The add_waveforms() method, at 7.6 seconds, is more than an order of magnitude slower than an obspy.read() of the same data at 0.49 seconds.

Obviously it would be nice if this were faster. As ASDF gains popularity it will be used with a likewise-broadening set of input data.

read-timing-test.zip

wjlei1990 commented 5 years ago

Hi Chad,

I took a brief look into the data. For the "gappy-day.mseed". Even though it is overall 1-day length day, it contains 2250 singal traces.
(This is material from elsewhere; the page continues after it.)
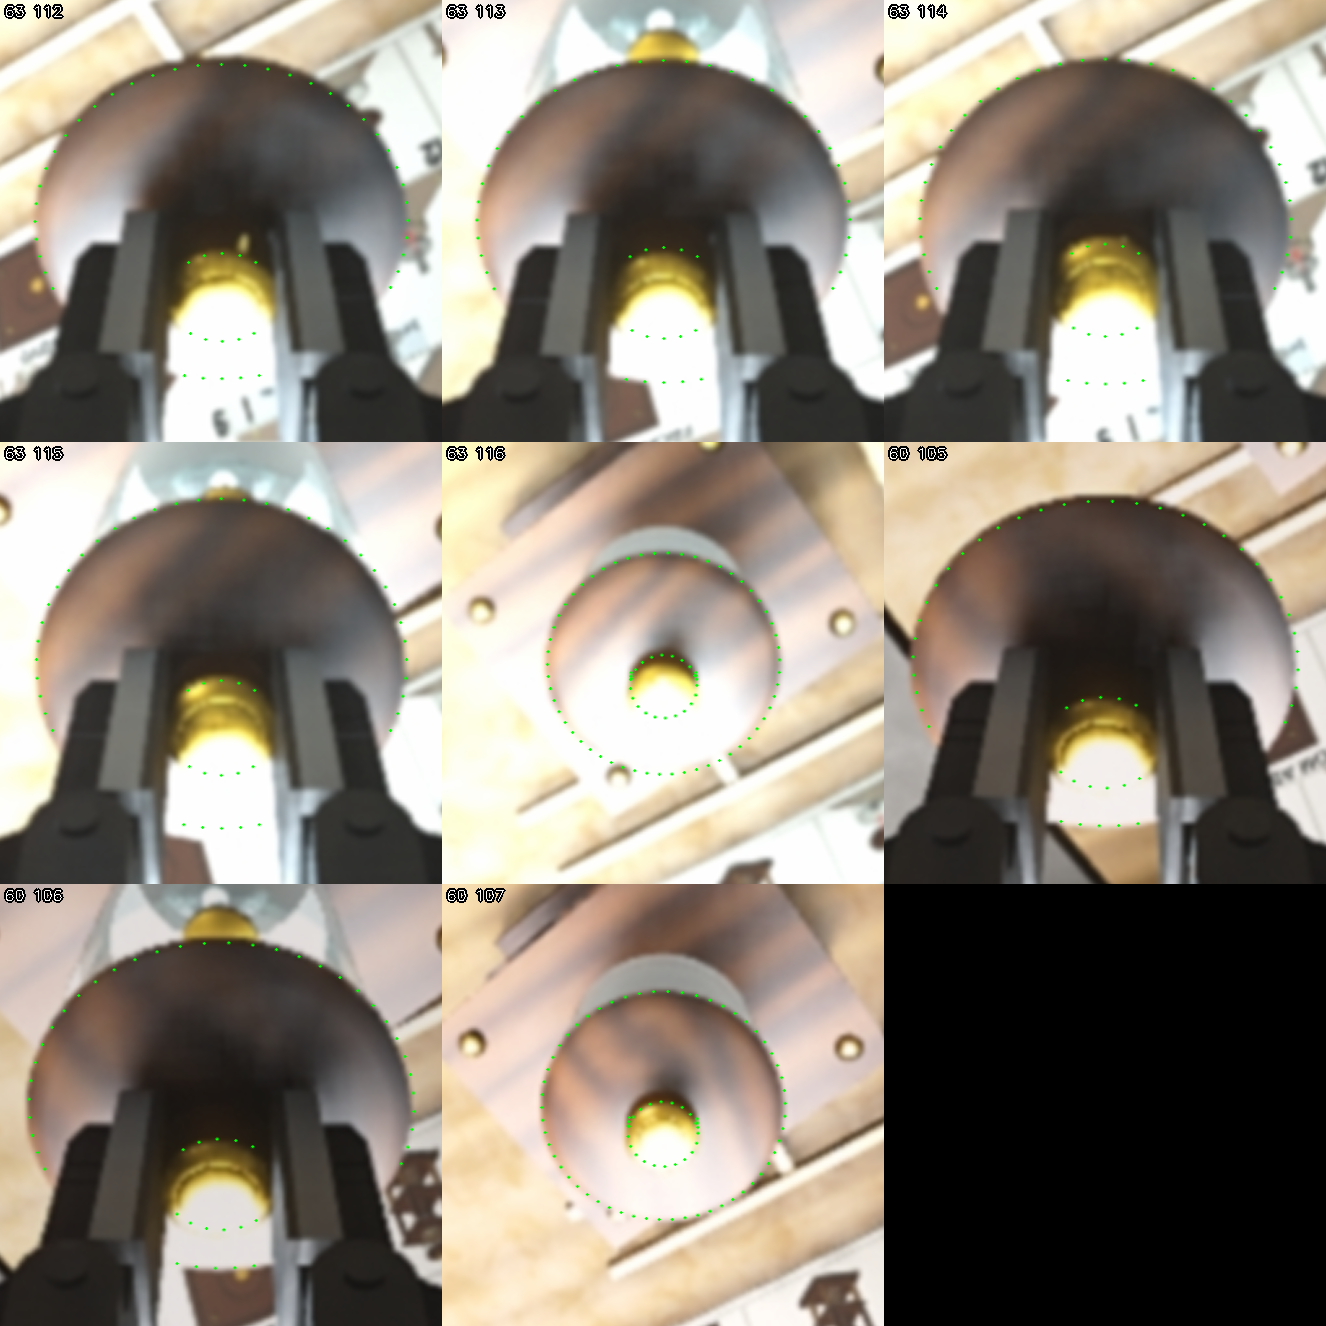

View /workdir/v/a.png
Thus, when writing into the hdf5 file, it will create 2250 h5py.Dataset in the file. I guess that might be the reason to cause the performance issue.

@krischer What do you think about it? I can do more performance log if needed. But I think it should mostly come from the hdf5(or h5py).

krischer commented 5 years ago

I think this PR (if appended a bit) would be a good solution for this particular problem: https://github.com/SeismicData/pyasdf/pull/49

wjlei1990 commented 5 years ago

Hi, thanks very much...Any time line to merge this PR?